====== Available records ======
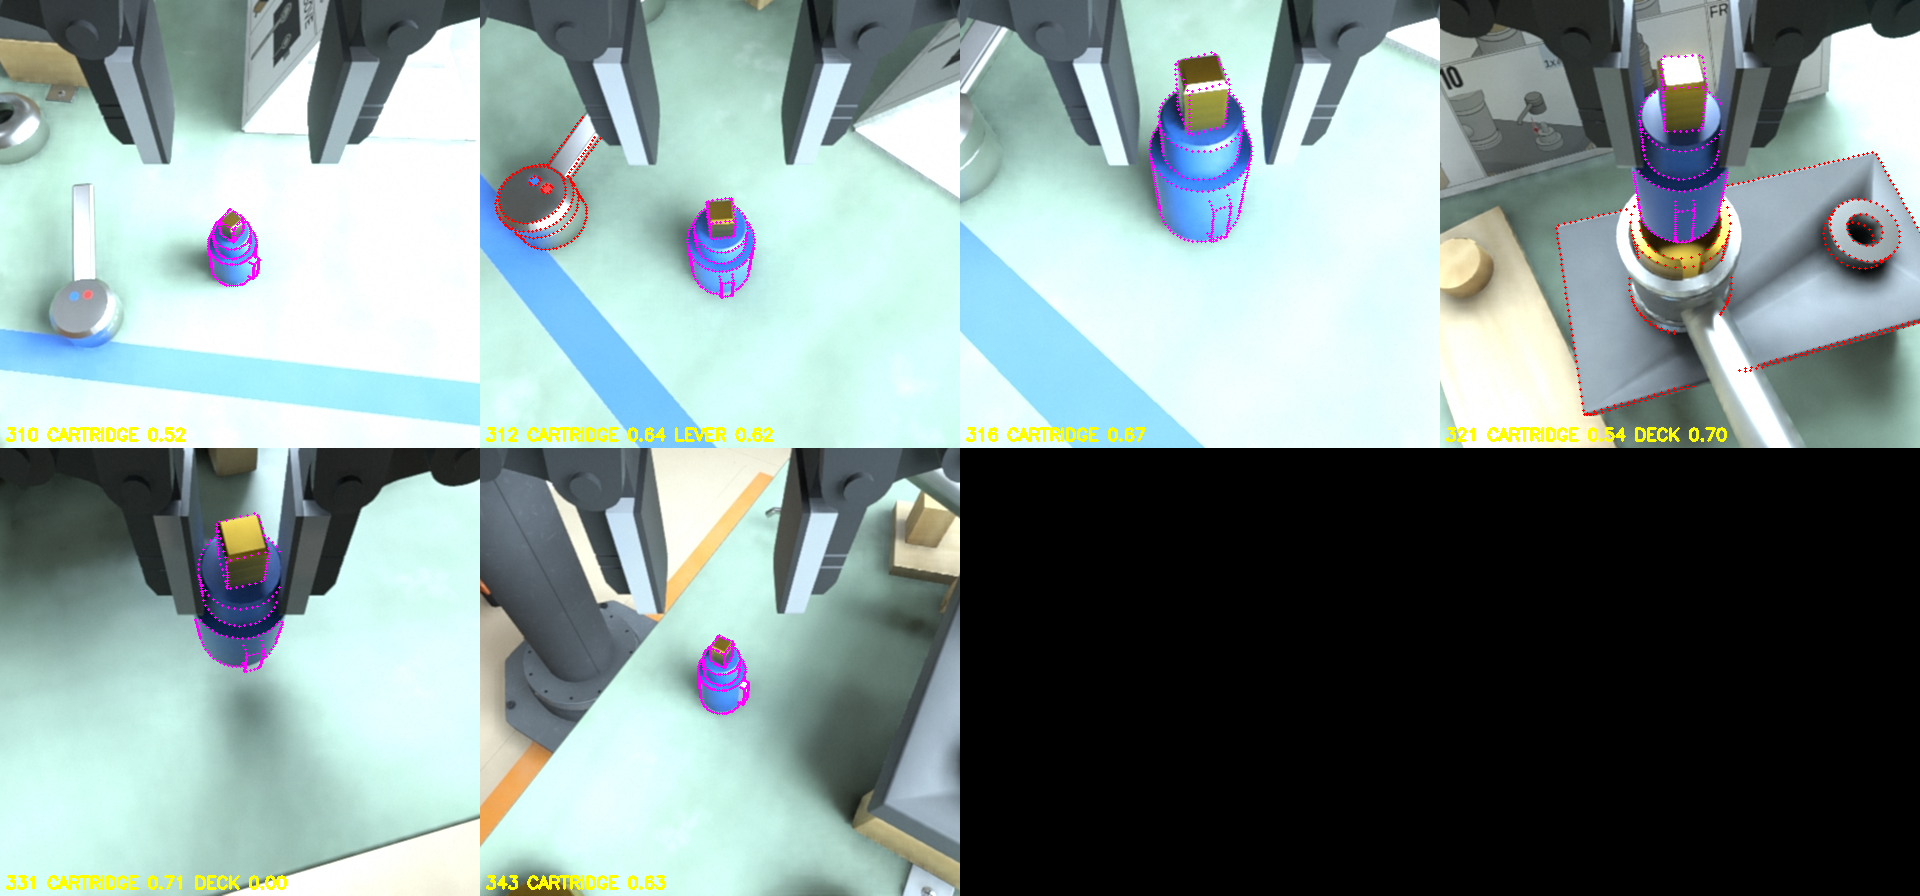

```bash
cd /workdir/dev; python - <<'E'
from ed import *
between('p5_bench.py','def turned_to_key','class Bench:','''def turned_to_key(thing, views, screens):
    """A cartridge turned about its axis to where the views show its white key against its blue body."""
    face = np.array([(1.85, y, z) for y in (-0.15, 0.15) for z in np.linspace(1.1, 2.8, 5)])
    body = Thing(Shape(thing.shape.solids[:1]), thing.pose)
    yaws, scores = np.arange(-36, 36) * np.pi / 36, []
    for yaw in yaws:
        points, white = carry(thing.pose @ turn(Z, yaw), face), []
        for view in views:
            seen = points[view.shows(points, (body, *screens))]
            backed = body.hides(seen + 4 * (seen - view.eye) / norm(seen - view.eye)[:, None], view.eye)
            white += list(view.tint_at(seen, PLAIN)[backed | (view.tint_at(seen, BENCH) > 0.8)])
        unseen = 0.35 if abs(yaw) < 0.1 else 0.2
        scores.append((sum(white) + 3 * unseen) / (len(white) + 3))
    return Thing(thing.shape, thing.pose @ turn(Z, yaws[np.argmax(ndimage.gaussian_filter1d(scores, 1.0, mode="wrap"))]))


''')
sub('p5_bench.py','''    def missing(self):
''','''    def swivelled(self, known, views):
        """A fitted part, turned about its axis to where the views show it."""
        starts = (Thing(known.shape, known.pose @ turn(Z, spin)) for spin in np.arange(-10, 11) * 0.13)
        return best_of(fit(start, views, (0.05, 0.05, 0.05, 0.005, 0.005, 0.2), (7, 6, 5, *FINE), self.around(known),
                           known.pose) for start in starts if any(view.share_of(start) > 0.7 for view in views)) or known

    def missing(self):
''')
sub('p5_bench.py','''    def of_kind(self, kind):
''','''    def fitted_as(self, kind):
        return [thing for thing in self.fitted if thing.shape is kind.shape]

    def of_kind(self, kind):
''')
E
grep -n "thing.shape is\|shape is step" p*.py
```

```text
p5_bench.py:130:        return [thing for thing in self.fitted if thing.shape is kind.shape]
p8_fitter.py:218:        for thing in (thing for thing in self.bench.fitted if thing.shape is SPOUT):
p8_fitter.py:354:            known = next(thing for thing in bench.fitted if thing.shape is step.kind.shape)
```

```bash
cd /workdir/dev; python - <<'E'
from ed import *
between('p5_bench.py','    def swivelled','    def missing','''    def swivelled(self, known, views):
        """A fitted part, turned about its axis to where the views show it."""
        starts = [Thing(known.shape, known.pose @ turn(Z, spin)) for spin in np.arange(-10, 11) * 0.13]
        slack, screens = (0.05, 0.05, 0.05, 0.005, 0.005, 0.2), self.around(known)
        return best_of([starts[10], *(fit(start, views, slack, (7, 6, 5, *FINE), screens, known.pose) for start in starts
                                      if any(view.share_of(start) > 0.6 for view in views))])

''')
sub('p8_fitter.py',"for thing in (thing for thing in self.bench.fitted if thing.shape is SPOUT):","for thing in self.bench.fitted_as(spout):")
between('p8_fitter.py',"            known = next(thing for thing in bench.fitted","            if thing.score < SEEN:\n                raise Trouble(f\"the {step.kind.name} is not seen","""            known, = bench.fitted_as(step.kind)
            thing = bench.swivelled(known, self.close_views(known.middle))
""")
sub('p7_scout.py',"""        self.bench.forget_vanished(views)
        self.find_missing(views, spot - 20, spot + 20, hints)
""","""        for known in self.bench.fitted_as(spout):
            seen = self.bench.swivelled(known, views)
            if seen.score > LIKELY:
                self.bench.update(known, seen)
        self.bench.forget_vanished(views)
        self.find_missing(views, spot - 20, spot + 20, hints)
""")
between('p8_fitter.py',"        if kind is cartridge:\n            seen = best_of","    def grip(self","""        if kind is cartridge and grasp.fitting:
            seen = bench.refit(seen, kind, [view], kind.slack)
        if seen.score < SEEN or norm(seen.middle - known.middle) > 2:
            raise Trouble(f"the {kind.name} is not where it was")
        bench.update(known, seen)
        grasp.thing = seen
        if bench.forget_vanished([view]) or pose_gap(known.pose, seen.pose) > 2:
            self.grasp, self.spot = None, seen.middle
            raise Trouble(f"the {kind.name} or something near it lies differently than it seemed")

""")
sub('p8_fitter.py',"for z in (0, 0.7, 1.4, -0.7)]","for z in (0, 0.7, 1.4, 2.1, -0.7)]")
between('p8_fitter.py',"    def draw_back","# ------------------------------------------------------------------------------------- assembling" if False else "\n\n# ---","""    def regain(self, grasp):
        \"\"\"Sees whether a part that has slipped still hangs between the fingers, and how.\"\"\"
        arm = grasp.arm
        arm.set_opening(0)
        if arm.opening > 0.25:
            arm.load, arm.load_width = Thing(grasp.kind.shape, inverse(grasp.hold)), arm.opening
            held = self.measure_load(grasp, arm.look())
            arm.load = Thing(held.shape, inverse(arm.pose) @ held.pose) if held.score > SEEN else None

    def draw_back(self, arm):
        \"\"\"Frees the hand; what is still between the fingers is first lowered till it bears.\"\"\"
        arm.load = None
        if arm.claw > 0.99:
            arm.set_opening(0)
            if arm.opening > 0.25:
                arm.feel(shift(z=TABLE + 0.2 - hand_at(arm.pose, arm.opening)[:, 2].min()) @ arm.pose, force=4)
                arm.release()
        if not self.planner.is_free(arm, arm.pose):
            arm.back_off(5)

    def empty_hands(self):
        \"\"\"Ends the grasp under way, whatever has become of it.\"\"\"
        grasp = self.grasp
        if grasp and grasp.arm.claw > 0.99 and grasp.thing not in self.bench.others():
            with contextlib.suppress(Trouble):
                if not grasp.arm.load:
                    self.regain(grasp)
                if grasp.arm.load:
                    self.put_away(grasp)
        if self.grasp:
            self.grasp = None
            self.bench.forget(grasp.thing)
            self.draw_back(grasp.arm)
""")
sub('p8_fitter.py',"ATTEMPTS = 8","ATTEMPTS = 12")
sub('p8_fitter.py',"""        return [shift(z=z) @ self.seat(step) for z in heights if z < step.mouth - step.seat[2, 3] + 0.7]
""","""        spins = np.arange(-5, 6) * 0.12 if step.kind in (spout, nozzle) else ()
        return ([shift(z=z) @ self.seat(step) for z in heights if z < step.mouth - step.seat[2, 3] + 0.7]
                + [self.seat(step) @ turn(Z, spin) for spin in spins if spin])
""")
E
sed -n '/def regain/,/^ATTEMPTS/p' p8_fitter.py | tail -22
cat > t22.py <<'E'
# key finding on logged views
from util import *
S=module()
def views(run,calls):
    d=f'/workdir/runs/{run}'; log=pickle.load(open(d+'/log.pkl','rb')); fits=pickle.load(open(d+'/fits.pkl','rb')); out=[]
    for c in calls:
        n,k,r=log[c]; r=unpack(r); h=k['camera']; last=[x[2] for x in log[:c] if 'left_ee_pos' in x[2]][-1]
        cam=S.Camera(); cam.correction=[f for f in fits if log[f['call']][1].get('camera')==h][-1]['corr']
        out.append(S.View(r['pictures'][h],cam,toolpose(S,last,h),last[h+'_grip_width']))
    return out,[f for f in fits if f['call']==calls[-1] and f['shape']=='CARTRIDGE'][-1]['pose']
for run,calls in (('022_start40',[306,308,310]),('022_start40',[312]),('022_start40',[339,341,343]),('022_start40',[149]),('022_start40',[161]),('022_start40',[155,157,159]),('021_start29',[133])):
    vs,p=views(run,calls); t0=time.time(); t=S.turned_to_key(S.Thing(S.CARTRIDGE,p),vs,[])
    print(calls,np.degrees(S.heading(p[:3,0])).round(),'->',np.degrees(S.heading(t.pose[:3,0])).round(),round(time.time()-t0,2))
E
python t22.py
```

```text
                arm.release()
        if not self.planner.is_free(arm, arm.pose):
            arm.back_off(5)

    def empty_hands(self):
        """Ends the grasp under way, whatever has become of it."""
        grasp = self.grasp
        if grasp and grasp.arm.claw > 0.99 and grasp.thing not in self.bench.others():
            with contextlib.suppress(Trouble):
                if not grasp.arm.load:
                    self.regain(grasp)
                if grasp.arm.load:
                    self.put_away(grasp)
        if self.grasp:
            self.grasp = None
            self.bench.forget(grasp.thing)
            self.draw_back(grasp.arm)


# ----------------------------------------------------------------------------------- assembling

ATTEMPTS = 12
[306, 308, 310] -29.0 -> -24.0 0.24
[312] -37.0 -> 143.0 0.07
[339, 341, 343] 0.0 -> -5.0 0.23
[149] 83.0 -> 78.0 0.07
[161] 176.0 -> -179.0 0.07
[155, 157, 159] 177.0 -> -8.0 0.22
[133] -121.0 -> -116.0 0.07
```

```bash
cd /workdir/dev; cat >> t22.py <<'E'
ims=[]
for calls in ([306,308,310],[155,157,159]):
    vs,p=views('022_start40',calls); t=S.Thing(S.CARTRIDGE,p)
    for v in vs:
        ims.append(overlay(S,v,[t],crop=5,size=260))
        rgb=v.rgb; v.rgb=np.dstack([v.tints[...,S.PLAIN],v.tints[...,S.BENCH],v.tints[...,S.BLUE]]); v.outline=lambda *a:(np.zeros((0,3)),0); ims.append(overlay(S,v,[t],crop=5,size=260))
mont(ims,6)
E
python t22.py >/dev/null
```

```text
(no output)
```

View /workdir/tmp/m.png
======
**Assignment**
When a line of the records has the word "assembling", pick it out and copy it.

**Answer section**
between('p8_fitter.py',"    def draw_back","# ------------------------------------------------------------------------------------- assembling" if False else "\n\n# ---","""    def regain(self, grasp):
# ----------------------------------------------------------------------------------- assembling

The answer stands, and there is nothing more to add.